Ian Bell likes batting against Bangladesh. A lot of batsmen do, but Bell has thrived against them. So much so that during his century in the recent Mirpur Test, his average against Bangladesh touched 488 in five innings, before it was halved when they dismissed him for only the second time. Bell's quirky average of 488 against Bangladesh is the highest mean any batsman has had against a particular team at any point of time. The averages in the tables below include all the runs scored until the batsman's dismissal in the last listed innings.
Bell's second and third Tests were against Bangladesh in 2005 and he scored 65 and 162 - both unbeaten innings - at Lord's and Chester-le-Street. Those performances followed his 70 on debut against West Indies at the Oval in 2004. So when Bell played his first Ashes Test, at headquarters in 2005, his career average reached 303 before Glenn McGrath bowled him for 6. By the time Australia were done with him, that figure had plummeted to 42.54. His Test average may have been reduced to normal size, but Bell continued to pile it on against Bangladesh, scoring 84, 39 not out and 138 in the recent two-match series.
Bell's mean of 303, just before his dismissal in the Lord's Ashes Test, is among the highest career averages for a player at any point in a career. That table is headed by Lawrence Rowe, the only batsman to score a double-century and a hundred on debut. Rowe scored 214 and 100 against New Zealand at Sabina Park and his average reached 336 before his next dismissal, in Trinidad.
When Don Bradman came to Leeds to play his first Test at Headingley, in 1930, he made his career best score - 334. When he returned in 1934, he made his second-highest score - 304. His average of 638, just before his second dismissal, is the highest any batsman has managed at any venue. Bradman returned for two more Tests at Headingley and scored two centuries in four innings. His final average there was 192.60. At one point he also averaged 476 at The Oval, after scoring double-centuries in his first two Test innings there.
The highest ODI mean for a batsman at any stage of his career belongs to Kevin Pietersen, whose average soared to 267 during his seventh ODI - against South Africa, at Port Elizabeth in 2005. He had been unbeaten in four innings out of six. Pietersen went on to score 75, 100 not out and 116 in his next three innings in South Africa, which meant his average, even after nine innings, was 186.

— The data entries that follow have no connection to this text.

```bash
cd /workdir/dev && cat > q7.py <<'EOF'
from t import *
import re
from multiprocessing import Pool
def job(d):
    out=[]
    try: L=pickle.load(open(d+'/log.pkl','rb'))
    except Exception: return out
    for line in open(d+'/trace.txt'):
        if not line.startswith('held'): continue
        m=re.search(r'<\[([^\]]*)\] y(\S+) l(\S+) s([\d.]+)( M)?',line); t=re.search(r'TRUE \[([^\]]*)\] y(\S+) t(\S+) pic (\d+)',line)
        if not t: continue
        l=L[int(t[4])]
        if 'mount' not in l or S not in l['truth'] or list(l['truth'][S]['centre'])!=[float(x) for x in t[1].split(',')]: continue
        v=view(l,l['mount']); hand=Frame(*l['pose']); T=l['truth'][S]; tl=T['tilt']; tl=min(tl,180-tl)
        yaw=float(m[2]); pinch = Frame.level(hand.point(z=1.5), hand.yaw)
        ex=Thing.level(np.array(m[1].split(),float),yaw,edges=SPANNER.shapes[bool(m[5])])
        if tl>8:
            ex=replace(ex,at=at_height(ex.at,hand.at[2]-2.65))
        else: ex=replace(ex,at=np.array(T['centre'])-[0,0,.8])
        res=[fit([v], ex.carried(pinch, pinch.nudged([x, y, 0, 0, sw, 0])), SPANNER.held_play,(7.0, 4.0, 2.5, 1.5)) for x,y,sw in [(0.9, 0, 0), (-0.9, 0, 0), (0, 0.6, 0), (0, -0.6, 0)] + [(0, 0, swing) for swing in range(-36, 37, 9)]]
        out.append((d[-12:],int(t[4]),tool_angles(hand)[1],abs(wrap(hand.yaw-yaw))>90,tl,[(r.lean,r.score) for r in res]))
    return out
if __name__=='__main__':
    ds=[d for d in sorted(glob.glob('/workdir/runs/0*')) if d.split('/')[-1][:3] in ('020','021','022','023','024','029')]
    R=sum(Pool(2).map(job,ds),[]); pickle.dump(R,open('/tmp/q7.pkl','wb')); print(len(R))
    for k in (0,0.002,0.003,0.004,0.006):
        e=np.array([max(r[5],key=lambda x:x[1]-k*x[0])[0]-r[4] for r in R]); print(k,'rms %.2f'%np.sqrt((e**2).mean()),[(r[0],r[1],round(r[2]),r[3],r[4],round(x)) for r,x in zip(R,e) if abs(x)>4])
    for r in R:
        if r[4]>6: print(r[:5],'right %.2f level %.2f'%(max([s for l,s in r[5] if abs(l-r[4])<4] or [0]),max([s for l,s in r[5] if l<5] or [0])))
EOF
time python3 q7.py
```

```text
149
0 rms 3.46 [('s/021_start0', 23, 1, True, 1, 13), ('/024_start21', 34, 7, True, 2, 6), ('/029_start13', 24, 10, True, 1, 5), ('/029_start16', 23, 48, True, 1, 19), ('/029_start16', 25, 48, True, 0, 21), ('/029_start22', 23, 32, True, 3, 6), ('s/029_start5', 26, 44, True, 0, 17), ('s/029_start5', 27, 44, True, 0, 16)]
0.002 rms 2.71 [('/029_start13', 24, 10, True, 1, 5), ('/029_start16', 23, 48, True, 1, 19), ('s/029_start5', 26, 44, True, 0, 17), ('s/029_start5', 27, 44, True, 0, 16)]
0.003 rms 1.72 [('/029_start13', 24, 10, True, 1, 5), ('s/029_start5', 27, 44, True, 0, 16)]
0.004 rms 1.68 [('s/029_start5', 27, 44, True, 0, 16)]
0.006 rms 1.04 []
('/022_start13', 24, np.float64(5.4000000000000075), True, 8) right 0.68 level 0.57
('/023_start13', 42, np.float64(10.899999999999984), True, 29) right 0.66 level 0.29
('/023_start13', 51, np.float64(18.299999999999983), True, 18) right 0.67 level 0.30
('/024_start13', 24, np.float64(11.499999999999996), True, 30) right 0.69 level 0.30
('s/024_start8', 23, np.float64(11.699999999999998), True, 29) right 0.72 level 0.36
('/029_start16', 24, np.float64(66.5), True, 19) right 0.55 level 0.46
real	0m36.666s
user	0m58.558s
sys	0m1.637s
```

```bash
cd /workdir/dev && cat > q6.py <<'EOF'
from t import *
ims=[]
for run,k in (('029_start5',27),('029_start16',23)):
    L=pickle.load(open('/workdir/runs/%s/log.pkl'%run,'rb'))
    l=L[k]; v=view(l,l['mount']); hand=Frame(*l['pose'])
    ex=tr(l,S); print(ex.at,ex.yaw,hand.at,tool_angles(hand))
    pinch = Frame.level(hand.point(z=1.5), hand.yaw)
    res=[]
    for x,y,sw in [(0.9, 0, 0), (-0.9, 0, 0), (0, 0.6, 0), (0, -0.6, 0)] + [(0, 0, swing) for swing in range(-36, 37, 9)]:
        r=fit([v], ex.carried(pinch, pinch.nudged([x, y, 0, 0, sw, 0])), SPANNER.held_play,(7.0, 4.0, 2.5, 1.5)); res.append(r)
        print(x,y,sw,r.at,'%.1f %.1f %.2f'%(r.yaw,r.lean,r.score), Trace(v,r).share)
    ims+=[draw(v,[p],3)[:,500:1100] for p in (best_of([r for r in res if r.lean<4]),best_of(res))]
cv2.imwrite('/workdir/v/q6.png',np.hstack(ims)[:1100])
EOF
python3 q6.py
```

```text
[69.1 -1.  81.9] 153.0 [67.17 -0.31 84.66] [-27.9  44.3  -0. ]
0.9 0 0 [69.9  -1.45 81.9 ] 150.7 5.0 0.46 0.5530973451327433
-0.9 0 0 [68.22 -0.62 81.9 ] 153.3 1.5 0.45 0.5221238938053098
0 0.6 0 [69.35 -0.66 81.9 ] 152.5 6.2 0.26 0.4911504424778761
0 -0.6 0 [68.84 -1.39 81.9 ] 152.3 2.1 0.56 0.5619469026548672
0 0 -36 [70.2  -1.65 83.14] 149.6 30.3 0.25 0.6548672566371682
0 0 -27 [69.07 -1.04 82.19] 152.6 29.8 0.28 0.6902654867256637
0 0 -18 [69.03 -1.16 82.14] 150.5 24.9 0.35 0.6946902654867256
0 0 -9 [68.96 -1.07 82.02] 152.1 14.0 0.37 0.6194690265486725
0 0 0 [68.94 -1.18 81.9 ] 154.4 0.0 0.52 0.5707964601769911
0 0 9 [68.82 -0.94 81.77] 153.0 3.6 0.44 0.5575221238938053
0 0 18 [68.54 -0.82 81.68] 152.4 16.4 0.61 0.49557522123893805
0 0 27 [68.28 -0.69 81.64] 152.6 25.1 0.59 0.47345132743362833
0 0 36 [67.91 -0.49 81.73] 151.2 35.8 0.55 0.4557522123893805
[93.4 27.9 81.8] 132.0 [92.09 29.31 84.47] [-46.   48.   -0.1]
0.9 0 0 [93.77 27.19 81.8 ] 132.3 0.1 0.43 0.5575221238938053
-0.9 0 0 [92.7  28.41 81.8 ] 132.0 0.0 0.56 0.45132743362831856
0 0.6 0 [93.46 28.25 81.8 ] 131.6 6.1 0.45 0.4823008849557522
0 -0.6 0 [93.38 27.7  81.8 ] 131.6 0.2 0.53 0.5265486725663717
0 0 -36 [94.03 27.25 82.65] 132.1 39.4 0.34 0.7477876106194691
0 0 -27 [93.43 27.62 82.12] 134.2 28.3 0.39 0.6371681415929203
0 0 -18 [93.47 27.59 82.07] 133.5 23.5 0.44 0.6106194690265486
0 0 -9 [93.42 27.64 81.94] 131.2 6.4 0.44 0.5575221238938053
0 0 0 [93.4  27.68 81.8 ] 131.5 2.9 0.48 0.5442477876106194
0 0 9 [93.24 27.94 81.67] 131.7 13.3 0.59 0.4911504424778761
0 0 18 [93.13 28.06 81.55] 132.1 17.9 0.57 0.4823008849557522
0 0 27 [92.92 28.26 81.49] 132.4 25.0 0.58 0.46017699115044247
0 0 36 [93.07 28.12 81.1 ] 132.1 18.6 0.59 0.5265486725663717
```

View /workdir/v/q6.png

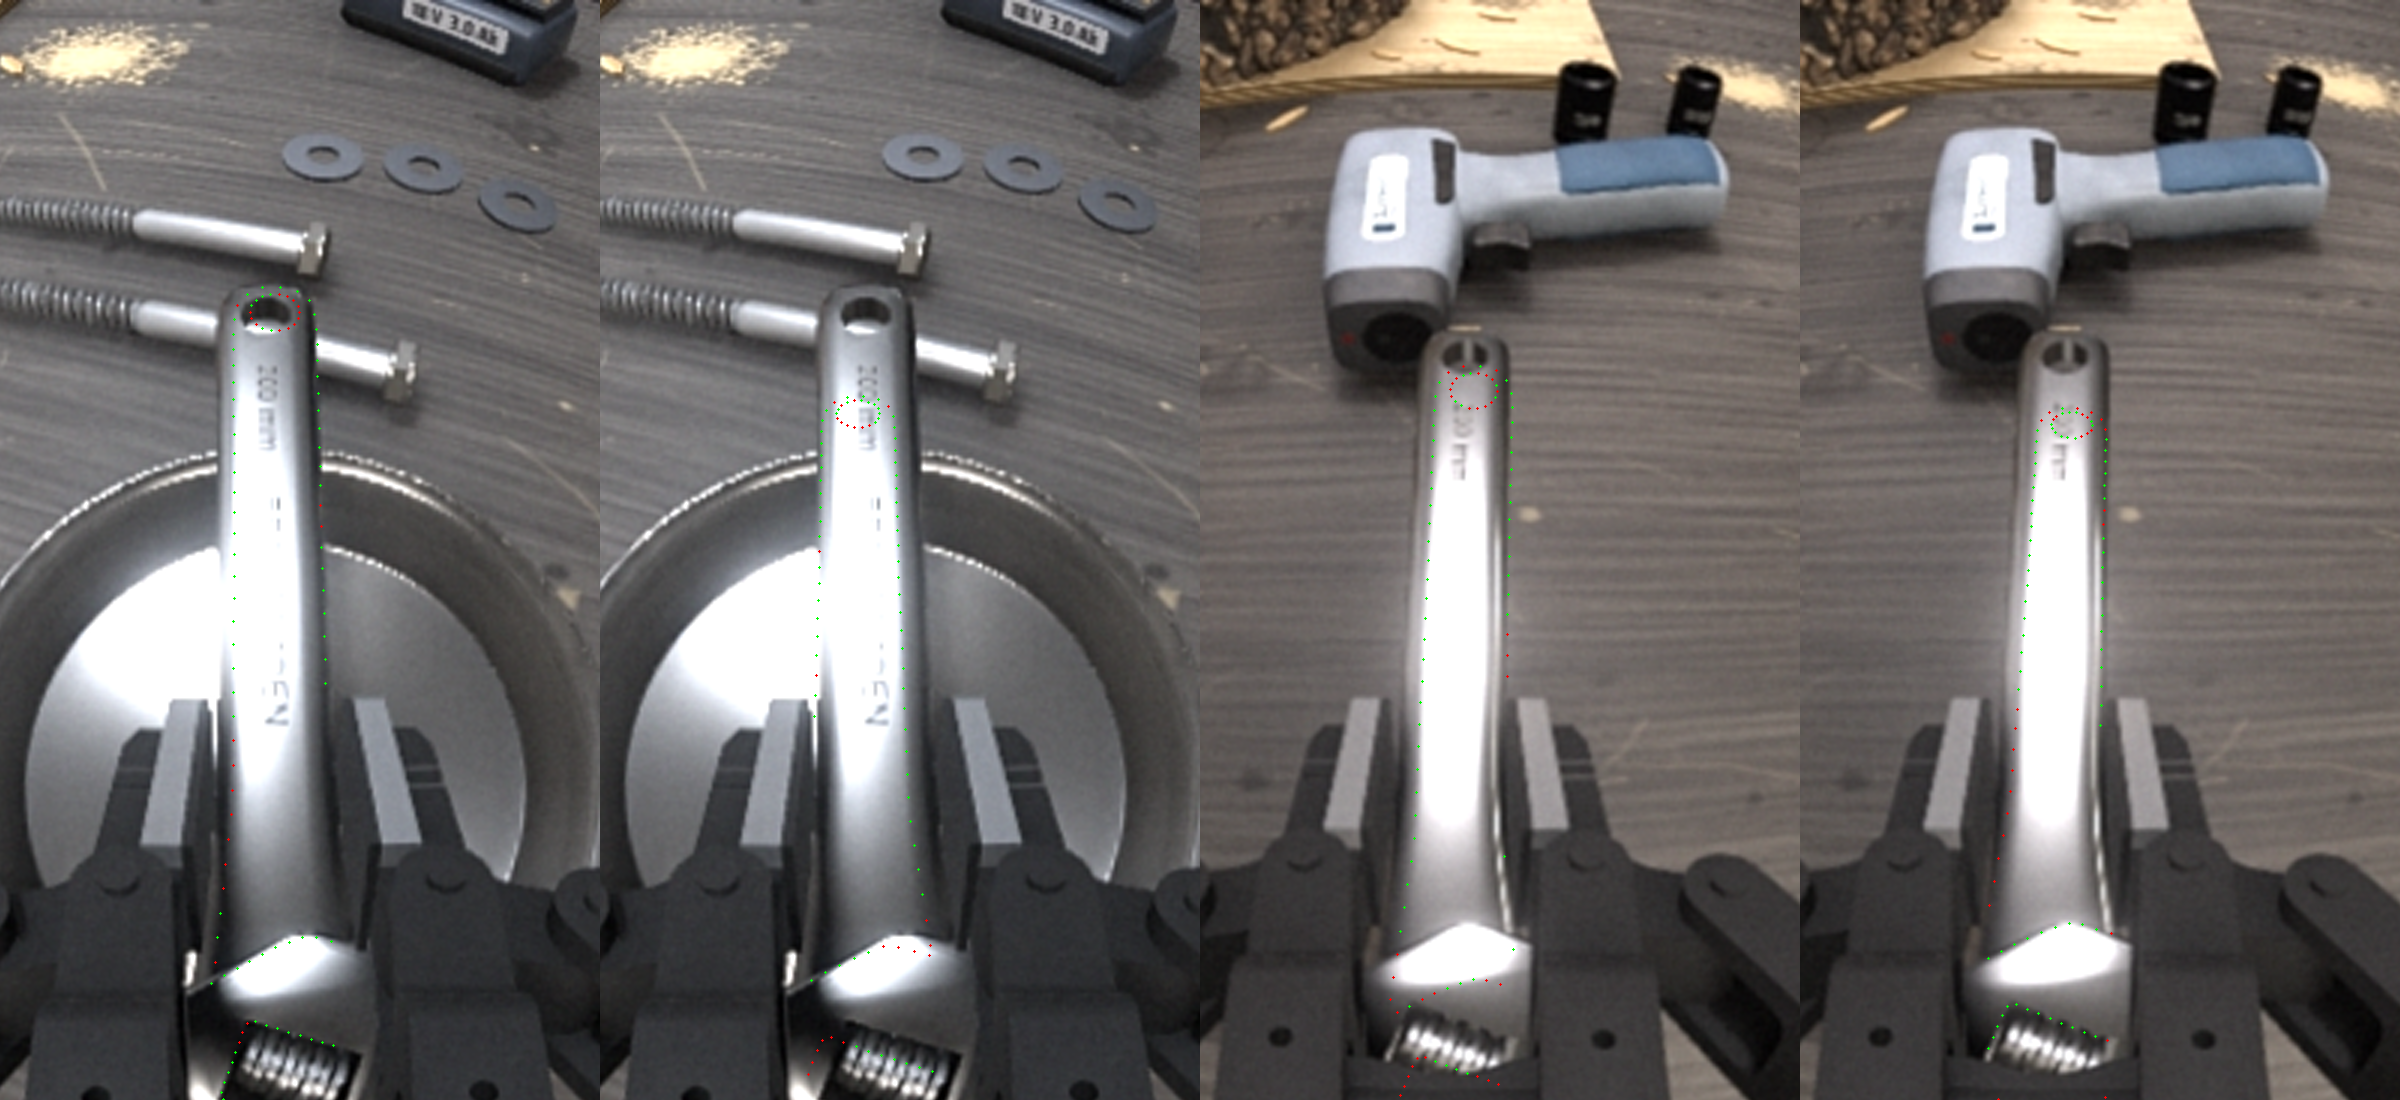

Michael Hussey, however, had an even more astonishing run at the start of his career. He had an average of 177.75 after his first 23 matches (17 innings) because of 12 unbeaten knocks with a high score of only 88 not out.
Another England batsman has had a prolific run against Bangladesh. During his eighth ODI innings against them, Paul Collingwood's average touched 316, before he was dismissed for 7 and 36 in his next two innings. He now averages only 117.33 against Bangladesh in ODIs.
MS Dhoni's average at the National Stadium in Karachi during his sixth match there is the highest average for a player at a particular venue. Dhoni made 77*, 109*, 26*, and 76 before he was dismissed for 67 when he had an average of 355.